(Or, How the Media Can Redeem Itself)
An unidentified but technologically proficient ne’er-do-well hacked Paris Hilton’s T-Mobile cell phone and posted the contents on the internet yesterday. Among the electronic swag were celebrity phone numbers, private email correspondence, and suggestive pictures of the blonde socialite and a female friend. “I think it’s disgusting that someone would do such a thing,” said Hilton. “Though in retrospect, it’s hardly as disgusting as invading a sovereign nation on false pretenses and sending young men and women there to die.”
Opening arguments have begun in the Michael Jackson child molestation trial. Prosecutors opened with a litany of the King of Pop’s quirks and accused him of exposing the 13-year-old victim to a variety of strange sexual behavior. In a surprise move, Jackson’s defense attorneys responded with a question: “Why are there so many reporters covering this trial when they could be writing stories about how the White House knowingly leaked classified information to a neo-con operative and gay prostitute?”
Are they or aren’t they? Just weeks after separating, Brad Pitt and Jennifer Aniston shared a romantic dinner on Valentine’s Day, leading to speculation that reconciliation is imminent.

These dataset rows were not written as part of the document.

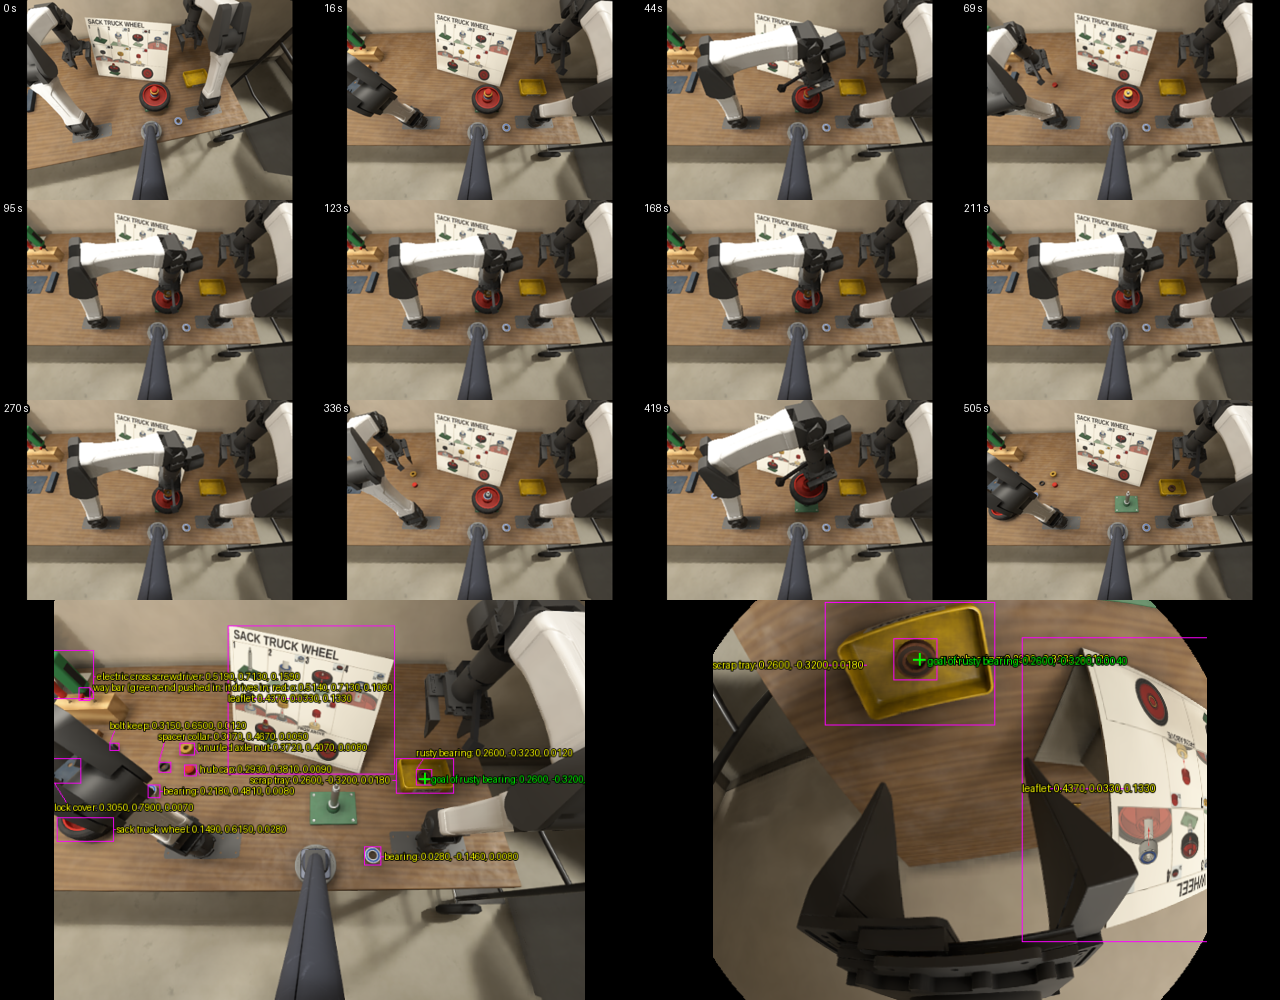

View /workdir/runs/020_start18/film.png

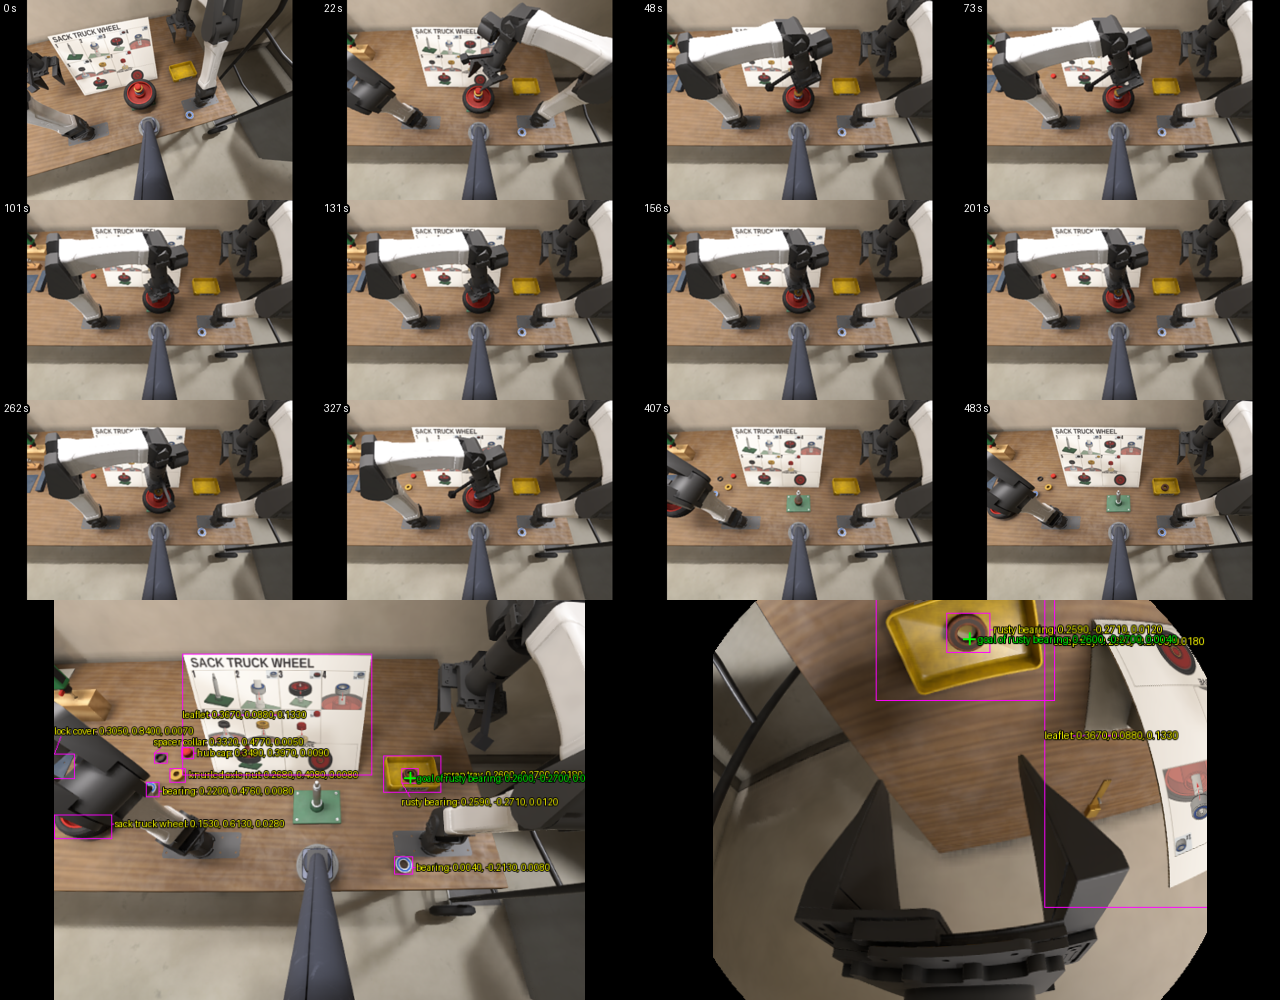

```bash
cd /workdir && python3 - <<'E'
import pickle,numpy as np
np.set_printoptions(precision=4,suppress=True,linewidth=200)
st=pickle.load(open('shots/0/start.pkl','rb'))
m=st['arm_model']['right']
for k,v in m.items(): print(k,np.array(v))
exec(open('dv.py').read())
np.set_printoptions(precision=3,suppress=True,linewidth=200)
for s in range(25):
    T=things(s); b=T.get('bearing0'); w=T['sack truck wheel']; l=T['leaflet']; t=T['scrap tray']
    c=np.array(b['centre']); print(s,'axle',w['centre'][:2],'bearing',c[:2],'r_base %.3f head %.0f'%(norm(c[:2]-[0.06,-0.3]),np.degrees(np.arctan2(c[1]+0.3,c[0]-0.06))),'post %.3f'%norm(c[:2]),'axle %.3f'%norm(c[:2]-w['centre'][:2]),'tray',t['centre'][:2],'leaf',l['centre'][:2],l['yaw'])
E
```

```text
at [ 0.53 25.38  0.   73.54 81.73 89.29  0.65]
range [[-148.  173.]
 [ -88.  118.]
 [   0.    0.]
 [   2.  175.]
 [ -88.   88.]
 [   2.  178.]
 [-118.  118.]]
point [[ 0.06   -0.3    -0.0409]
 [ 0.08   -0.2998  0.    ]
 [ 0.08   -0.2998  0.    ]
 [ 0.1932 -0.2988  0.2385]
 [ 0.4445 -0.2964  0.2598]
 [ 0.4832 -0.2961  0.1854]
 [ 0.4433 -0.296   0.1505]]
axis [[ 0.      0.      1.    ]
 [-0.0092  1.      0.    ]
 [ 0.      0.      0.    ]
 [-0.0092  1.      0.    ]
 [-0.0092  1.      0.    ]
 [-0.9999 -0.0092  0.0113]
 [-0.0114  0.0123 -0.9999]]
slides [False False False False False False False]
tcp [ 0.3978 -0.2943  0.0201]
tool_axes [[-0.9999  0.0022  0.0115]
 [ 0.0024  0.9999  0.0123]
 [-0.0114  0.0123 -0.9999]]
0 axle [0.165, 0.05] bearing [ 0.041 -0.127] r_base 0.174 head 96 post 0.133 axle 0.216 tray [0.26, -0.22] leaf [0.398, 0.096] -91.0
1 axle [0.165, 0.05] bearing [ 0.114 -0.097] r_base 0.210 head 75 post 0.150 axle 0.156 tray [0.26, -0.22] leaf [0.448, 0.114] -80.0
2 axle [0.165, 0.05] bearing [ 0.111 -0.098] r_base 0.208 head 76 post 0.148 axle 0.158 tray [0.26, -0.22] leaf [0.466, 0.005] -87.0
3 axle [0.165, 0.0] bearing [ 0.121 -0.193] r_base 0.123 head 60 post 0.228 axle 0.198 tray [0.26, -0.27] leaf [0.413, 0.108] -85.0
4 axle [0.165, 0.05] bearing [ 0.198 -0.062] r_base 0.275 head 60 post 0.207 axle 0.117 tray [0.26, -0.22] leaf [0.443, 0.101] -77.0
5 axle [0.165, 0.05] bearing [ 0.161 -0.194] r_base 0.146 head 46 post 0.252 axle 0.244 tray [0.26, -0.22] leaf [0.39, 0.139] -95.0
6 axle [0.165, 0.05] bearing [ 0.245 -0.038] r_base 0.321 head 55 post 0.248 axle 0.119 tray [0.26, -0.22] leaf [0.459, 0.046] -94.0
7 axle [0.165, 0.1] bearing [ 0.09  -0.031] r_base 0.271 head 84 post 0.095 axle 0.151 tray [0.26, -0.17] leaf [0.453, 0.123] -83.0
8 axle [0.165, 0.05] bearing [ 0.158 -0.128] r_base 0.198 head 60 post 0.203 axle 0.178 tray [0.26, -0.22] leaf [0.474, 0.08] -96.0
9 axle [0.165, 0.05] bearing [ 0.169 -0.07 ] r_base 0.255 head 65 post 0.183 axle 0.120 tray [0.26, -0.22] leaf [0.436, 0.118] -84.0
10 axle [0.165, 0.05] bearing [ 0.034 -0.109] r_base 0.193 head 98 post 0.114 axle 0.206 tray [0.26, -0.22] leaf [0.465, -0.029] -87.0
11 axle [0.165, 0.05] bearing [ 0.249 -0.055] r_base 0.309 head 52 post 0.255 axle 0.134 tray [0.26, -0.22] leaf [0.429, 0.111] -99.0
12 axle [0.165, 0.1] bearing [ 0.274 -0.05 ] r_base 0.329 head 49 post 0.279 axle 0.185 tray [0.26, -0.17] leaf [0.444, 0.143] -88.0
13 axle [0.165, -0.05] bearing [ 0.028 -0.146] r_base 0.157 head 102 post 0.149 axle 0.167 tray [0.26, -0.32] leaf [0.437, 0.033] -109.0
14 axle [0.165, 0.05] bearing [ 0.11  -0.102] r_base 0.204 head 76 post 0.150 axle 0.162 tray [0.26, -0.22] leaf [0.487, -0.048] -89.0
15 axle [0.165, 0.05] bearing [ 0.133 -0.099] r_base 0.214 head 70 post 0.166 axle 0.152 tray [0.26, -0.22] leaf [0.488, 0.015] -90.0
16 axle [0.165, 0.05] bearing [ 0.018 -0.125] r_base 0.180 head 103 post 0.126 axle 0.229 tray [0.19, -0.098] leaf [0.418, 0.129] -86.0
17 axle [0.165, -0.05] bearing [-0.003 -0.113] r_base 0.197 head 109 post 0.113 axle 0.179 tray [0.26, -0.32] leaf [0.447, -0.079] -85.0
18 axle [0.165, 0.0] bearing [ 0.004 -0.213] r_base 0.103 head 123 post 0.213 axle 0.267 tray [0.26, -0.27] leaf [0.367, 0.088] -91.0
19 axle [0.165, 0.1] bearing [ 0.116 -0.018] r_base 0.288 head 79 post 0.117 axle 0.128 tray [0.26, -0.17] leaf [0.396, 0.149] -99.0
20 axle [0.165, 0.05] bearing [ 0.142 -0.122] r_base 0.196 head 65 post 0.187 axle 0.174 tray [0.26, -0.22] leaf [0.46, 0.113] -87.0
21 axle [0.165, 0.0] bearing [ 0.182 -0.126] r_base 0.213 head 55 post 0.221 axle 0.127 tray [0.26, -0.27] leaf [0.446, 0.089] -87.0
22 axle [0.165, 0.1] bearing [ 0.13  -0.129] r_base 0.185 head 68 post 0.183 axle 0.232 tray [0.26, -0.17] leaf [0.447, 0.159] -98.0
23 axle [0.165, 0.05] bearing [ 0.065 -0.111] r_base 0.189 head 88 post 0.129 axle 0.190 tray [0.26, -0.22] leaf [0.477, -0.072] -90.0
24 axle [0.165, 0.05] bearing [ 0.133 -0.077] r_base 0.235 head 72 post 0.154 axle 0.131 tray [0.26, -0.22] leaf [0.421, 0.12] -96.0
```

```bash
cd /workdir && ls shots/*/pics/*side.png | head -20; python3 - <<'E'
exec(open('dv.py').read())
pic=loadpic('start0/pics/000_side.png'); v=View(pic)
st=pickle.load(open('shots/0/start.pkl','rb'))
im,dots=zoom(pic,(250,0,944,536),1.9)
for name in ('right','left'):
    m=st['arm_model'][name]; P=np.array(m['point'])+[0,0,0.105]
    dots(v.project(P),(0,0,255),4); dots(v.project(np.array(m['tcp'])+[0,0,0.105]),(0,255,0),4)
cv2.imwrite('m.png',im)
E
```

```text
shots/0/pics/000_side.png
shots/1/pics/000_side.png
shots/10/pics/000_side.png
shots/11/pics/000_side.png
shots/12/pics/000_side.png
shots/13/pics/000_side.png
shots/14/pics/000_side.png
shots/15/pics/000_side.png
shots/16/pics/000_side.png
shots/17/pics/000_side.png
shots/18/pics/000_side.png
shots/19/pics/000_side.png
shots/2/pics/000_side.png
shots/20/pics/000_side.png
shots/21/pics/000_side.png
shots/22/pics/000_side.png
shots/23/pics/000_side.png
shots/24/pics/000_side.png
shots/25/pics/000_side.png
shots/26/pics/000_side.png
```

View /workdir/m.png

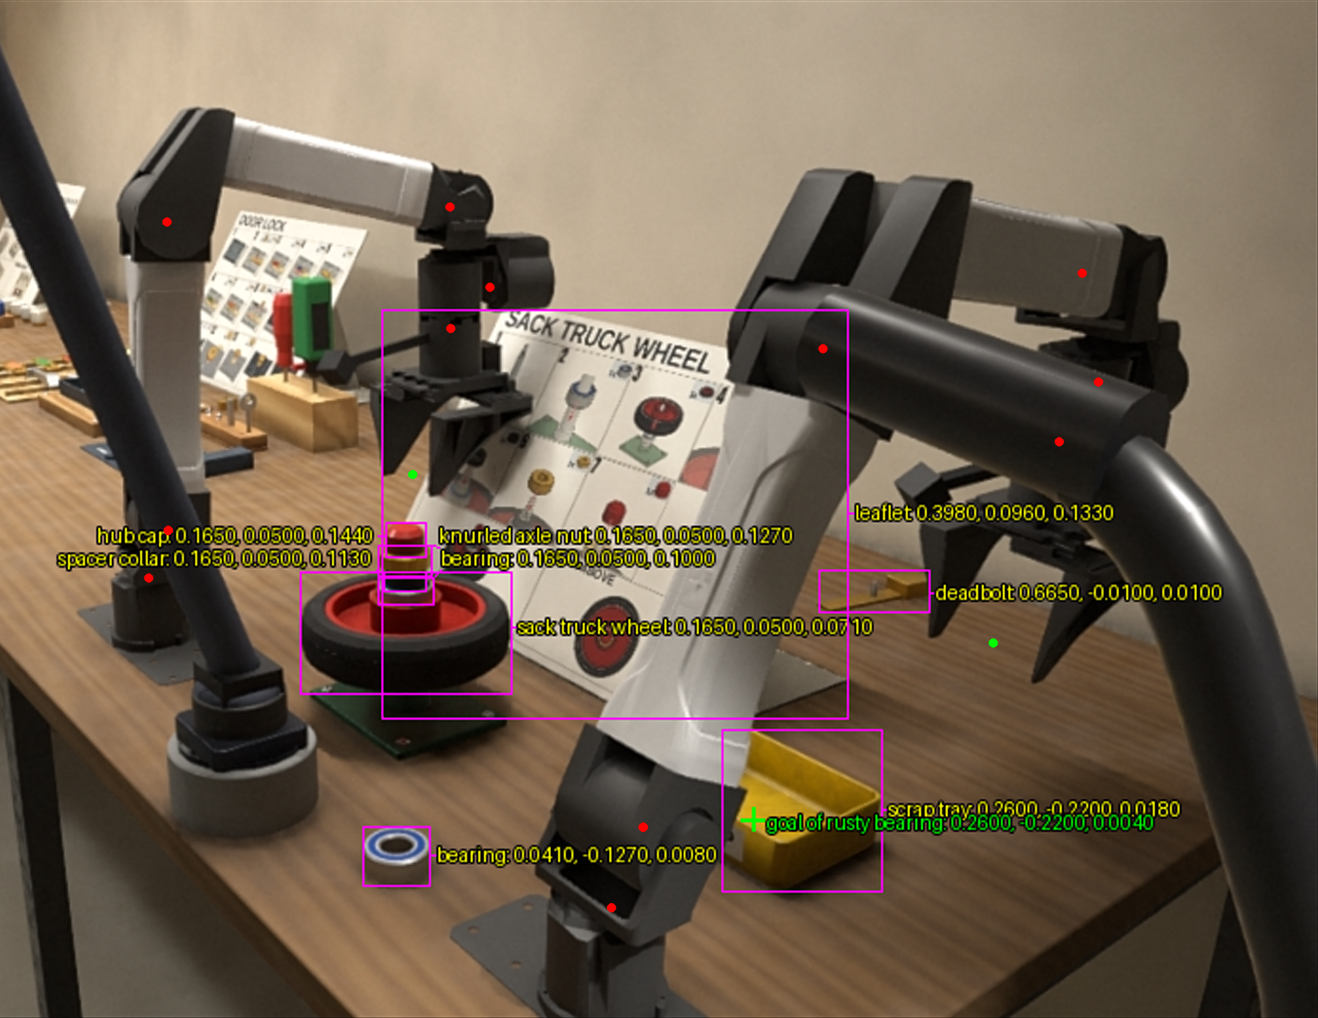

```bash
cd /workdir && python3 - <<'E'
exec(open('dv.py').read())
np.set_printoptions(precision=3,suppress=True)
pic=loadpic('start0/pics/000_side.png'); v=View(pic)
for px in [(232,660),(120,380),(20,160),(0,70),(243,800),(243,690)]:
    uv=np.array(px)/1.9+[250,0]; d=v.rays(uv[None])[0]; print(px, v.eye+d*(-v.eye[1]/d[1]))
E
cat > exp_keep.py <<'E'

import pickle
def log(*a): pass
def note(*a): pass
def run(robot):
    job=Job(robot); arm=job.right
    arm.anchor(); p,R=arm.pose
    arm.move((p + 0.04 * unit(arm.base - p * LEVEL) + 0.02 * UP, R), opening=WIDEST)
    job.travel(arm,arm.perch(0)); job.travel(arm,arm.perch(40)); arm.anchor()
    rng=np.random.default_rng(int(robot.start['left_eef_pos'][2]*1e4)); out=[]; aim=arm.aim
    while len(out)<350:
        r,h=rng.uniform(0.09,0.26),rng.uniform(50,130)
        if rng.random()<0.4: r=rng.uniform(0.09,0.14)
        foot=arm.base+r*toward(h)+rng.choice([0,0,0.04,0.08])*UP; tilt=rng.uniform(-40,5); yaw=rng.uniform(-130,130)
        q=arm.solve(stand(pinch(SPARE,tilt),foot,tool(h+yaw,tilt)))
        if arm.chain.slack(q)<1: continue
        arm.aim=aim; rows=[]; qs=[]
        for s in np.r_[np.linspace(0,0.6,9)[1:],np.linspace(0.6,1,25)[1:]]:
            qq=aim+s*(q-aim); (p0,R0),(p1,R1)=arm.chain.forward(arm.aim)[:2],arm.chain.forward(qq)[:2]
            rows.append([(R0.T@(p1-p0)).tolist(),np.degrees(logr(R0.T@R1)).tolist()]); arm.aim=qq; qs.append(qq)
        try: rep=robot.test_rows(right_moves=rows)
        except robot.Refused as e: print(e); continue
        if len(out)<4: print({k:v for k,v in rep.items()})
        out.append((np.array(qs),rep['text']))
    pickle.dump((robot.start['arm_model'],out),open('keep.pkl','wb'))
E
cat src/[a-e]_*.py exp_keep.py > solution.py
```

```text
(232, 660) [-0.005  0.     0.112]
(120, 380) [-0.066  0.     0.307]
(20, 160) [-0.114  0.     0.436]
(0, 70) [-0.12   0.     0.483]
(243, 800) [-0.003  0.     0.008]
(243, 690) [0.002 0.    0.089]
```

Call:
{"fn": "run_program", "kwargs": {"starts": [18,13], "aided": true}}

Dining at their Los Angeles mansion, the estranged couple enjoyed Chinese food from their favorite restaurant and expressed utter disbelief that the President of the United States thinks people are ignorant enough to fall for his “Social Security crisis” routine.
In local news, firefighters in West Smalltown rescued 93-year-old Mildred Fern’s cat Spunky from a tree Tuesday afternoon. “We’re always glad to help people in need,” said Fire Chief Rex Putnam. “It sure beats taking away individual freedoms in favor of corporate interests and religious fundamentalism like a certain Bush administration I can think of.”